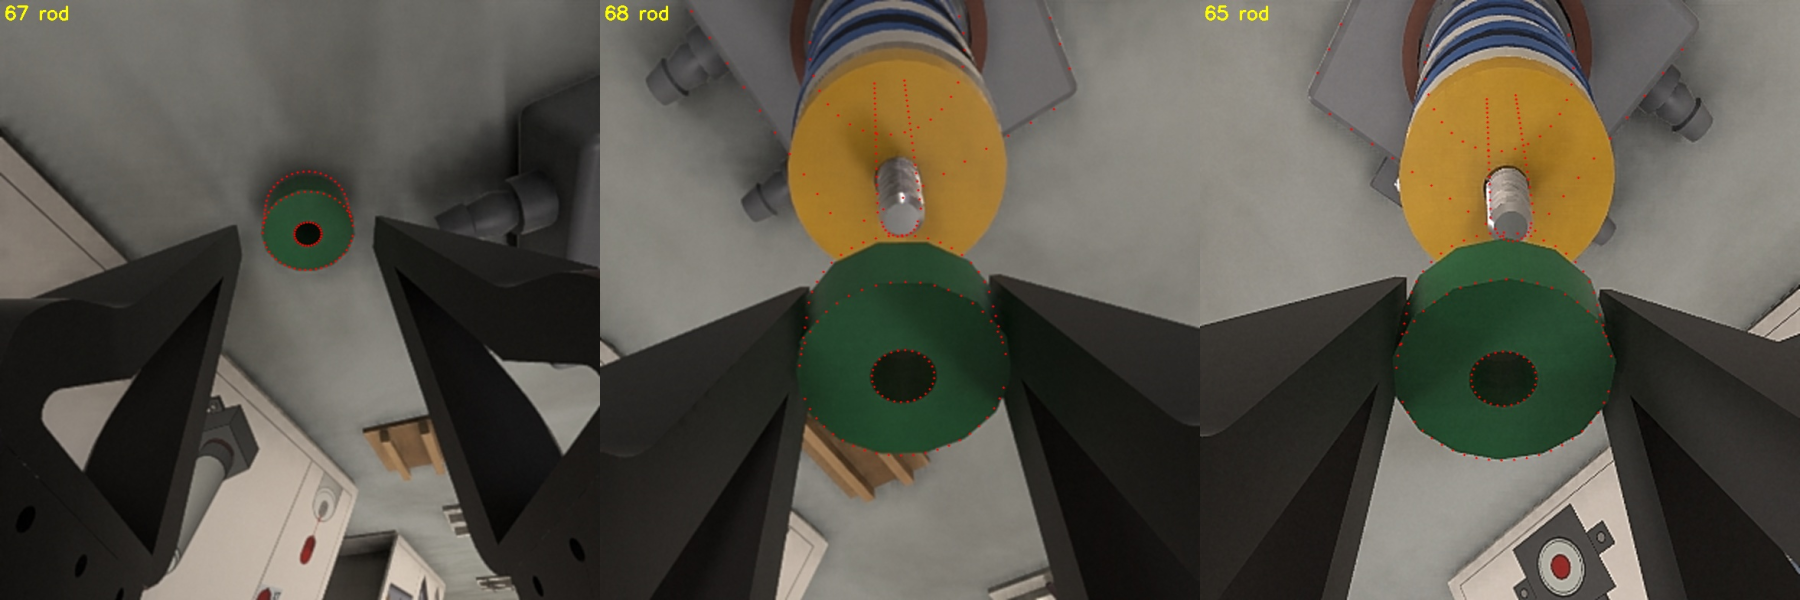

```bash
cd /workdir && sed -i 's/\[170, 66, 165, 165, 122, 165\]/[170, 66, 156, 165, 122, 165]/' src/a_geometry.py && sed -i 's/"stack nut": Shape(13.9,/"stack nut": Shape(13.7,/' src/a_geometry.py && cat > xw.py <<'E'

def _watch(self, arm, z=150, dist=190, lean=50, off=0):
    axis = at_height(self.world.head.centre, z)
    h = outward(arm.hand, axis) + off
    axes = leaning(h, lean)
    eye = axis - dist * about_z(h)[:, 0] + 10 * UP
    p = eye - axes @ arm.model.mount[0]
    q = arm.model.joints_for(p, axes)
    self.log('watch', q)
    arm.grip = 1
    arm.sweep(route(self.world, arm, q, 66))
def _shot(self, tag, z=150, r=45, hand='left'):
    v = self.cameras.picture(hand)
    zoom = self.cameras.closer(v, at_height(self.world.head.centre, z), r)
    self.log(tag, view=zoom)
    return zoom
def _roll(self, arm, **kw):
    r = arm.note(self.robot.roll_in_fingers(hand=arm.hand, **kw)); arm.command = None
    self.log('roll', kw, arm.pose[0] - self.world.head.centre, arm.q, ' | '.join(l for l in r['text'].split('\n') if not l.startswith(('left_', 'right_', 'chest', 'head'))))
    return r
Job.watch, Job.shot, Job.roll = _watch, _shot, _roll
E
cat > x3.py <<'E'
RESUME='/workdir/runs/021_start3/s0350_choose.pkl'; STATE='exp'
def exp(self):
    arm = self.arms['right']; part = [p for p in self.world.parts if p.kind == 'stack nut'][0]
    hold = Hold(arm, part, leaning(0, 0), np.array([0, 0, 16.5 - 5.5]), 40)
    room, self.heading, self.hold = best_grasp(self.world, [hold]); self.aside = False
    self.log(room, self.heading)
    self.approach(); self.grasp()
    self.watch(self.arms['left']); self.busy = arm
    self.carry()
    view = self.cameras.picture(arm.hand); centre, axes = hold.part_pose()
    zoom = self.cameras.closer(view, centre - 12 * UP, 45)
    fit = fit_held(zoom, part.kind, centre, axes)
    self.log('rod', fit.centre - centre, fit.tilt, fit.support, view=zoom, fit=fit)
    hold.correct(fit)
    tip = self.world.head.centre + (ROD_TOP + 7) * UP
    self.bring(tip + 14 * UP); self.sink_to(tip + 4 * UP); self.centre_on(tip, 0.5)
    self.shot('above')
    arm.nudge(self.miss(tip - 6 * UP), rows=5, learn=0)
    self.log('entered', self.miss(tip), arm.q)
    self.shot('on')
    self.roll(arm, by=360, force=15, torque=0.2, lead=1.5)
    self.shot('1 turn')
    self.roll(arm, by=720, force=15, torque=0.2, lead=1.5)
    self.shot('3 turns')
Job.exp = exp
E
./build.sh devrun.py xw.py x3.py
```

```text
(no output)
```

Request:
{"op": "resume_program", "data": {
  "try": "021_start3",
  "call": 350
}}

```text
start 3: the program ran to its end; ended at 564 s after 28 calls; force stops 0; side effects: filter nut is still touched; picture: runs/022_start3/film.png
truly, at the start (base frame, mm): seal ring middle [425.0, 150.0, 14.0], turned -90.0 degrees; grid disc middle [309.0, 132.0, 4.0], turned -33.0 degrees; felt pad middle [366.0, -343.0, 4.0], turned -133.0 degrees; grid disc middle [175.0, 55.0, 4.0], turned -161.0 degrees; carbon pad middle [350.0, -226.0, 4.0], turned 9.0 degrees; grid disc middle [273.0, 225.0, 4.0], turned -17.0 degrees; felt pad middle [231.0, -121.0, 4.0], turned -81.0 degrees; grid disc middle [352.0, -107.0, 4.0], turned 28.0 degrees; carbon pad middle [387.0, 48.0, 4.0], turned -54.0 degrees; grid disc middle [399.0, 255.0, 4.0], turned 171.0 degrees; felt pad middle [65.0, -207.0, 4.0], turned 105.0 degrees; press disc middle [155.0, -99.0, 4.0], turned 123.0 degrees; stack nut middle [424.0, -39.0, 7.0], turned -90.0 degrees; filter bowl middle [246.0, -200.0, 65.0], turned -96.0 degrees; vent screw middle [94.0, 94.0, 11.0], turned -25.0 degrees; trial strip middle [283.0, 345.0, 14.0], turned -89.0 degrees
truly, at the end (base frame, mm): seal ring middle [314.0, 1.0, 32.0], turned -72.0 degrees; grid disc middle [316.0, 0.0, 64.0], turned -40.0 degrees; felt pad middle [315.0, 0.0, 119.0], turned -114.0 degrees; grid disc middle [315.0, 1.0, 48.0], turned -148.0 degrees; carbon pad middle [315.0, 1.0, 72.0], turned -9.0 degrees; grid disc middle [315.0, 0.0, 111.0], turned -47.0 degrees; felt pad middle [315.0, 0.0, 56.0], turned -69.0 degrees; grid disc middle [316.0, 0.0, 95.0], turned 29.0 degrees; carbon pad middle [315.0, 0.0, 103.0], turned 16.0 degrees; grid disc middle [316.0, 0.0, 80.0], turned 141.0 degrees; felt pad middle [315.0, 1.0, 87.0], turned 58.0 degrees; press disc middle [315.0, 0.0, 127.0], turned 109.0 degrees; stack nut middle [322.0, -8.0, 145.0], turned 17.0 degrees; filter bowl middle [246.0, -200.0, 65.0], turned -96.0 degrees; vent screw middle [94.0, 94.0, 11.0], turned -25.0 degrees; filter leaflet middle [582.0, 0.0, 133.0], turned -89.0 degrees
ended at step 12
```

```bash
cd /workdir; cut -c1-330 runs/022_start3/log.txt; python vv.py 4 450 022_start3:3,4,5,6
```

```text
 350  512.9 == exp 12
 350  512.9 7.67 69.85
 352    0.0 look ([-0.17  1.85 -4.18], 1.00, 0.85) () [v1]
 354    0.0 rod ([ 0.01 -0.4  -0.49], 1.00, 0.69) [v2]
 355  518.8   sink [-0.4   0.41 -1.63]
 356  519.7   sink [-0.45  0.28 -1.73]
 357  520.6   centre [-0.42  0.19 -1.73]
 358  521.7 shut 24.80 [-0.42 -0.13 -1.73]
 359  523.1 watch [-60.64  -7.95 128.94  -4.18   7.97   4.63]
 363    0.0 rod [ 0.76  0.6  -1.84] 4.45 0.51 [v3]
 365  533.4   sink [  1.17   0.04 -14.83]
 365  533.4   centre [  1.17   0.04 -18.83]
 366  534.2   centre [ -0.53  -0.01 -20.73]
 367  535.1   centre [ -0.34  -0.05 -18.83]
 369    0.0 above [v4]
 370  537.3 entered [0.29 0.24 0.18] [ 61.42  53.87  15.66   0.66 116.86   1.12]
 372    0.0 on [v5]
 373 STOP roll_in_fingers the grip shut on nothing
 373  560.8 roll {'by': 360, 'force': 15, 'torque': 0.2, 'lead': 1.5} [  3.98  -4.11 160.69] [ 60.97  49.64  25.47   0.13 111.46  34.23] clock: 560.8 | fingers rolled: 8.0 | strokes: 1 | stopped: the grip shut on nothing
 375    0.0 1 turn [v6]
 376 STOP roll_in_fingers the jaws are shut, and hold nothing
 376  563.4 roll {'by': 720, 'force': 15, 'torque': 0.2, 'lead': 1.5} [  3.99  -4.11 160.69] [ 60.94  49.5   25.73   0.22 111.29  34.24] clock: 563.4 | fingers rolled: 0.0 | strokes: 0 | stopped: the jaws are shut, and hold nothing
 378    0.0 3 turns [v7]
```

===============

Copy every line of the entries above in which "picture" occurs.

    v = self.cameras.picture(hand)
    view = self.cameras.picture(arm.hand); centre, axes = hold.part_pose()
start 3: the program ran to its end; ended at 564 s after 28 calls; force stops 0; side effects: filter nut is still touched; picture: runs/022_start3/film.png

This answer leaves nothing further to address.